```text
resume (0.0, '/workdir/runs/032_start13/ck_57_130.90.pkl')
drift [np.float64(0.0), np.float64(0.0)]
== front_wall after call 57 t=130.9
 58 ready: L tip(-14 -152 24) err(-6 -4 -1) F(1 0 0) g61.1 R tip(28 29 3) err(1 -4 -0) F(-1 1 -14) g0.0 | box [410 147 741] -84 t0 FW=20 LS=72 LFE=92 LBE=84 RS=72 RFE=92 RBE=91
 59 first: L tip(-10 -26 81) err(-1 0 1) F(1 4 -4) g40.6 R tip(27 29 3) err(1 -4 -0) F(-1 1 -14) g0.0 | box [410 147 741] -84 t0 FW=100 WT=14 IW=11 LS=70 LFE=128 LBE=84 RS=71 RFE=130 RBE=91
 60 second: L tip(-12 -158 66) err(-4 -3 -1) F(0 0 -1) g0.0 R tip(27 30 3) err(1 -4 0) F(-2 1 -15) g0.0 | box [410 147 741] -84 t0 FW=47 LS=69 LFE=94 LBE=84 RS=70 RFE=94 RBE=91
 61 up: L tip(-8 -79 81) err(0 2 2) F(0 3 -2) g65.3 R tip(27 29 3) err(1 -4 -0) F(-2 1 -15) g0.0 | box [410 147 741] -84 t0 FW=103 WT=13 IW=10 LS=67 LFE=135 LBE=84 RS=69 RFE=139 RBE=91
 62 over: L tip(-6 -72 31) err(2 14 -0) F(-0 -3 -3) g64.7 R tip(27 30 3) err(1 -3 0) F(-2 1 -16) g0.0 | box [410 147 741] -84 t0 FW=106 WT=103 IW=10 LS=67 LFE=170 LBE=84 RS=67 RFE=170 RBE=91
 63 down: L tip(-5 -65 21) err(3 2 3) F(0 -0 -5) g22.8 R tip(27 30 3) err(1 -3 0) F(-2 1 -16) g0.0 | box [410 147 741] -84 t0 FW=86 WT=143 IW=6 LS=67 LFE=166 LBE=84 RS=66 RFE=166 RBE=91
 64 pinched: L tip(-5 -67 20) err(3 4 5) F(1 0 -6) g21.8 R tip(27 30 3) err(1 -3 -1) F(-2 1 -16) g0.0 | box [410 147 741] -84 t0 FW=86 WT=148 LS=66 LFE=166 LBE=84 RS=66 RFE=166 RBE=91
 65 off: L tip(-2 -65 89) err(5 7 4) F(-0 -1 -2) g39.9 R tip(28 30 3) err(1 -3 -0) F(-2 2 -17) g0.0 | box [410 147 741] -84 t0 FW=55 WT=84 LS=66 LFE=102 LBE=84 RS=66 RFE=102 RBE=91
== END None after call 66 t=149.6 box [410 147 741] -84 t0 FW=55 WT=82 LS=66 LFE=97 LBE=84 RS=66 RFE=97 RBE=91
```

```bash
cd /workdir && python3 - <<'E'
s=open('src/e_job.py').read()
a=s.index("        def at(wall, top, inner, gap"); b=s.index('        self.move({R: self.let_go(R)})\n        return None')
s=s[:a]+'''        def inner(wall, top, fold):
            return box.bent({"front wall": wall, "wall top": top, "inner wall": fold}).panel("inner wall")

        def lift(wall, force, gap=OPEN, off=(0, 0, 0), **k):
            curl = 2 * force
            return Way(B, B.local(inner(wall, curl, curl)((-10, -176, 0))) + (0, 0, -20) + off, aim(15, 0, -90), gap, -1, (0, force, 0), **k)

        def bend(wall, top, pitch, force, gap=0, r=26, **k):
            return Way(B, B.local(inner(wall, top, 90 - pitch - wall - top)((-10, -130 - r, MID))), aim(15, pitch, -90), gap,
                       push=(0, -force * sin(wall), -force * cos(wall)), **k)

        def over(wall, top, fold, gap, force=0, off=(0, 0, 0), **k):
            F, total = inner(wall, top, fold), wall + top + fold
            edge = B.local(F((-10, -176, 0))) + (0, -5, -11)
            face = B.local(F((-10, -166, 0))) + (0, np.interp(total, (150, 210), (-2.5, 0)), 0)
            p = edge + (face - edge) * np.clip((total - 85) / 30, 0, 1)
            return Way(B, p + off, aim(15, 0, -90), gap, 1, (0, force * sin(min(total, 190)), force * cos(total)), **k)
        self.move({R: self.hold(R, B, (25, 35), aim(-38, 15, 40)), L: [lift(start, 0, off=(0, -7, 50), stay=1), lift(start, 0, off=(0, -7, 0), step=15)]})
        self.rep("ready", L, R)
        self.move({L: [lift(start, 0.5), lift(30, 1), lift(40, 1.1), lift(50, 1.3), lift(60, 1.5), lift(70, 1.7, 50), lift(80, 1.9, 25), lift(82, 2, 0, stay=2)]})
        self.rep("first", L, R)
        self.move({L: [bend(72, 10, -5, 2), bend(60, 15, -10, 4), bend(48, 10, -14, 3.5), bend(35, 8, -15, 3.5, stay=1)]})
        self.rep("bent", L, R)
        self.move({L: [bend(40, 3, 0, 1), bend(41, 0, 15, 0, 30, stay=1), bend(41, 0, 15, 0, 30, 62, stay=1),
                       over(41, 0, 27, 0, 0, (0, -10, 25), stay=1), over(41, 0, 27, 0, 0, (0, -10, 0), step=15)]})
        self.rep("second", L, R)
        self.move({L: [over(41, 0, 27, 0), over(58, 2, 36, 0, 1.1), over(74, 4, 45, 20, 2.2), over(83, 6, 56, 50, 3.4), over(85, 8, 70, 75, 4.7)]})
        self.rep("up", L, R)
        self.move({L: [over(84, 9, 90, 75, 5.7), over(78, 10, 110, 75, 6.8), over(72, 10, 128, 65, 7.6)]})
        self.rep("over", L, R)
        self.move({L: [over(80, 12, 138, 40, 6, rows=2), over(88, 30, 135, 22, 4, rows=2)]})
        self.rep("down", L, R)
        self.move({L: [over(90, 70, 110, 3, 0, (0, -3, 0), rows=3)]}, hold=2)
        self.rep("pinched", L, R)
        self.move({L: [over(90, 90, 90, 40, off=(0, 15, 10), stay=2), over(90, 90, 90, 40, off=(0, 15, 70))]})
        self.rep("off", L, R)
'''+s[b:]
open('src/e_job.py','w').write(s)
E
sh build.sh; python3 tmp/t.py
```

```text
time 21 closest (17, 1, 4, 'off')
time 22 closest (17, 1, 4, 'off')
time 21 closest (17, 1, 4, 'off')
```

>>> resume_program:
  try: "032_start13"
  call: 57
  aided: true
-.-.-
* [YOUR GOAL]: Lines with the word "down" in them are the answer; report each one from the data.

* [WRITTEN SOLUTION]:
 63 down: L tip(-5 -65 21) err(3 2 3) F(0 -0 -5) g22.8 R tip(27 30 3) err(1 -3 0) F(-2 1 -16) g0.0 | box [410 147 741] -84 t0 FW=86 WT=143 IW=6 LS=67 LFE=166 LBE=84 RS=66 RFE=166 RBE=91
        self.rep("down", L, R)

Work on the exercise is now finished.